Die Haftungsfrage, wer denn für den Schaden eines Ökobauern aufzukommen habe, dessen Mais als Bioprodukt durch die Einkreuzung von Genpflanzen unverkäuflich wird, nimmt vermutlich den selben Verlauf wie die Frage, wer für den Leukämietod von Kindern in der Nähe von AKW verantwortlich zu machen ist: Der Verursachernachweis wird auf Seiten der Opfer verbleiben.

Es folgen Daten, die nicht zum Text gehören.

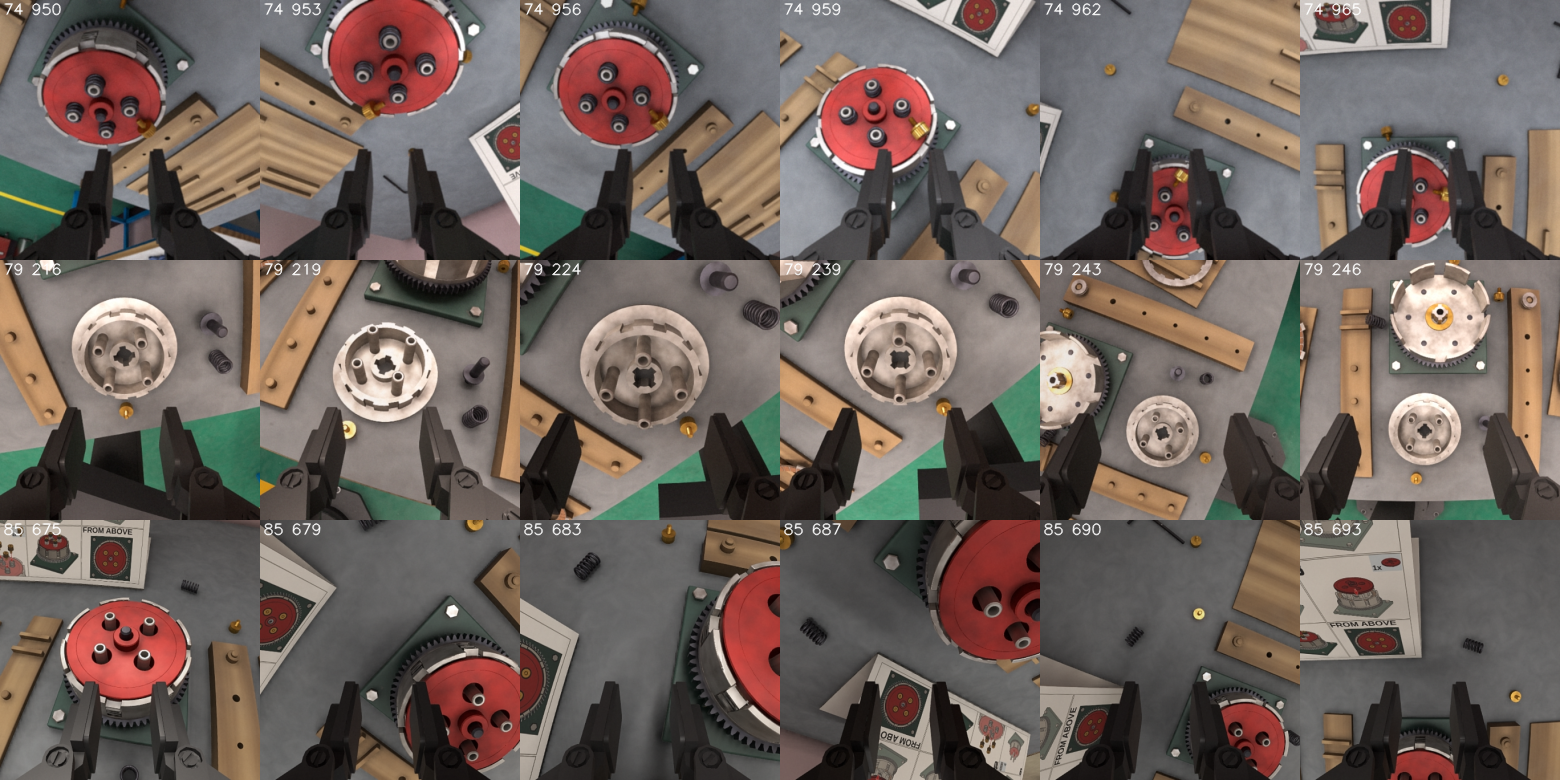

Erfreulich ist immerhin, daß der BUND, der vor der Bundestagswahl noch zu den Verbrechen von Ministerin Künast aus Gründen politischer Opportunität geschwiegen hat, in dieser Sache klar Stellung bezieht: Die EU-Verordnung wird als "Fauler Gen-Kompromiss" bezeichnet und für den Bund für Umwelt und Naturschutz Deutschland sei "die Festlegungen der EU-Agrarminister, erst oberhalb einer 0,9-Prozent-Grenze genetisch veränderte Nahrungs- und Futtermittel zu kennzeichnen, ein herber Rückschlag in der Verbraucherschutzpolitik. Damit werde dem Einsatz der Gentechnik in Lebensmitteln und Landwirtschaft Tür und Tor geöffnet." "Hersteller und Nutzer der Grünen Gentechnik seien künftig nicht mehr verpflichtet, gentechnisch veränderte Organismen aus der Nahrungskette herauszuhalten." Dr. Angelika Zahrnt, BUND-Bundesvorsitzende: "Das Recht der Verbraucher auf gentech-freie Lebensmittel wurde leider geopfert. Darüber kann auch eine lasche Kennzeichnung nicht hinwegtäuschen. Die Gentechnikindustrie wird nun konventionelle und ökologisch hergestellte Produkte mit genveränderten Organismen verunreinigen. Diese durchgehende Kontamination bedroht die Wahlfreiheit der Konsumenten beim Einkauf. Sie werden in Zukunft nur noch zwischen mehr oder weniger gentechnisch verunreinigten Lebensmitteln wählen können. Und das ist dann keine wirkliche Wahl mehr."